Contudo, a produção e o consumo desta matéria-prima tão apreciada estão associados a vários problemas socioeconómicos e ambientais que têm prejudicado a sustentabilidade desta cadeia de valor.
Entre outros fatores, a obtenção de elevadas quantidades de subprodutos do café ao longo de toda a cadeia (cascara, polpa, mucilagem, pergaminho, pele de prata e borras de café), desde a colheita até ao copo, tem sido apontada como um dos principais desafios que a indústria do café enfrenta. Infelizmente, a gestão destes subprodutos não tem sido eficiente, representando um sério problema ambiental. A polpa e a pele de prata são os principais subprodutos que resultam da produção/ processamento pós-colheita e da torrefação do café, respetivamente. A polpa resulta da despolpagem do fruto do café através do método de processamento húmido.

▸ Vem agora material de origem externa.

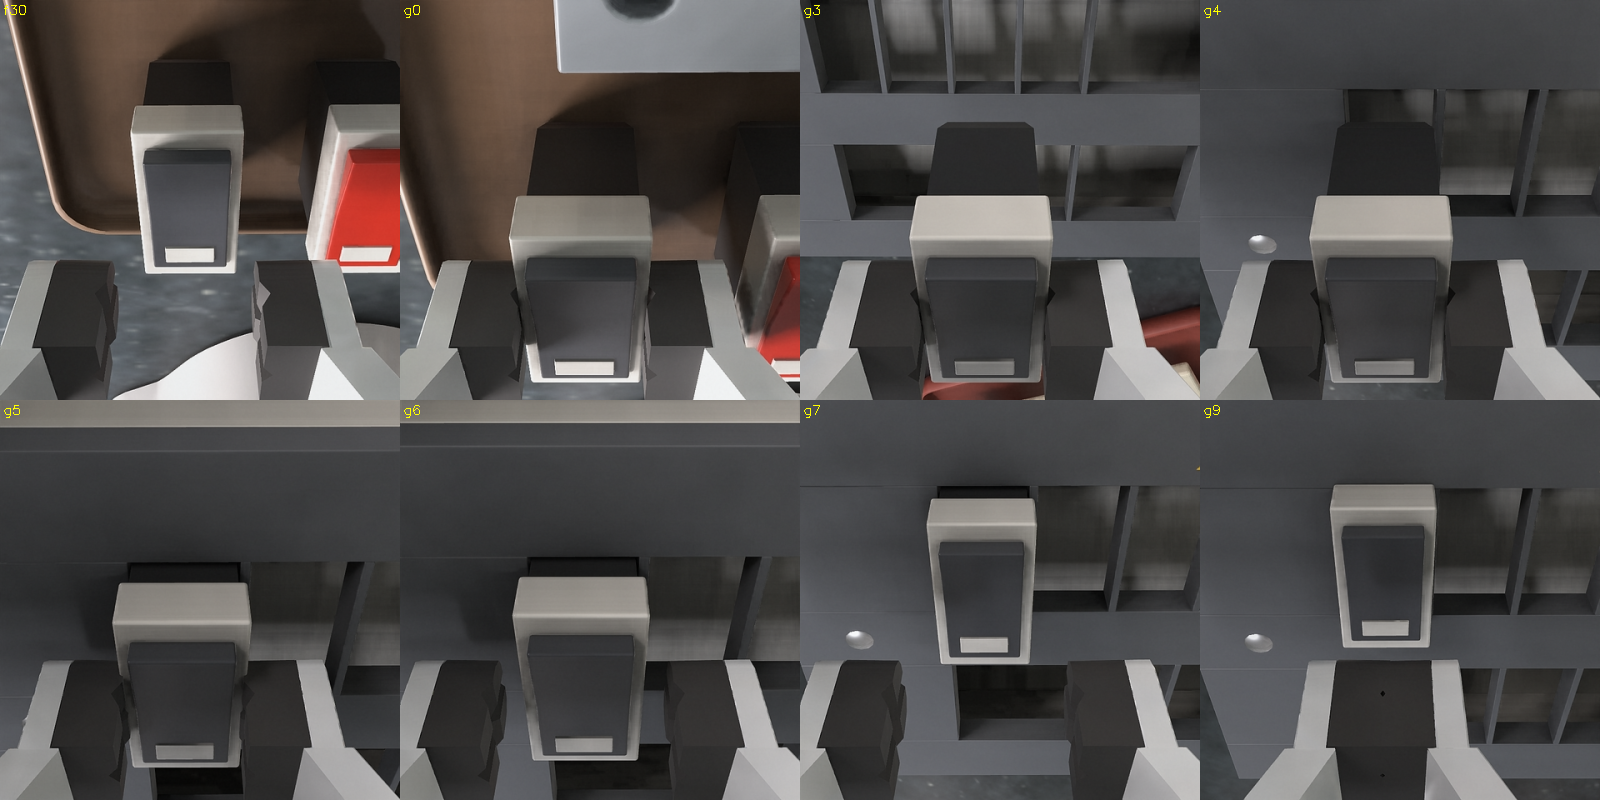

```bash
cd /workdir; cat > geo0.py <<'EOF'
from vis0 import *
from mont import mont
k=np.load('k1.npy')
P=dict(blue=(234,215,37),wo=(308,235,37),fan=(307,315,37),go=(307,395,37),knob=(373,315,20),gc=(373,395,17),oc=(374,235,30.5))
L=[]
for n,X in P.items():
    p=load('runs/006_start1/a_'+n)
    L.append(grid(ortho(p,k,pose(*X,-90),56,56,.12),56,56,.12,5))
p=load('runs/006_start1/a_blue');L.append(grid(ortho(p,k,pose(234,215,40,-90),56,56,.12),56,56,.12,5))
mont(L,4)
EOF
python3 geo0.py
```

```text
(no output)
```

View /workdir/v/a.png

Embora este método permita a obtenção de cafés com maior qualidade e valor económico, estima-se que sejam gerados cerca de 500 kg de polpa por tonelada de café verde obtido. Este subproduto resultante da produção e processamento pós-colheita é fundamentalmente descartado no ambiente, levando a efeitos nefastos nos ecossistemas devido à acumulação significativa de matéria orgânica e compostos fitotóxicos, pondo em risco a fauna e flora terrestre e marinha, inclusive as próprias plantações de café.
Por outro lado, a pele de prata, um tegumento fino que reveste o grão do café e que se desprende do mesmo durante o processo de torrefação, é gerada em quantidades significativamente inferiores, estimando-se que por cada tonelada de café torrado sejam obtidos cerca de 7,5 kg de pele de prata. Contudo, tendo em conta as quantidades de café que são consumidas anualmente e considerando que este subproduto é maioritariamente descartado em aterros, o seu impacto ambiental é igualmente significativo .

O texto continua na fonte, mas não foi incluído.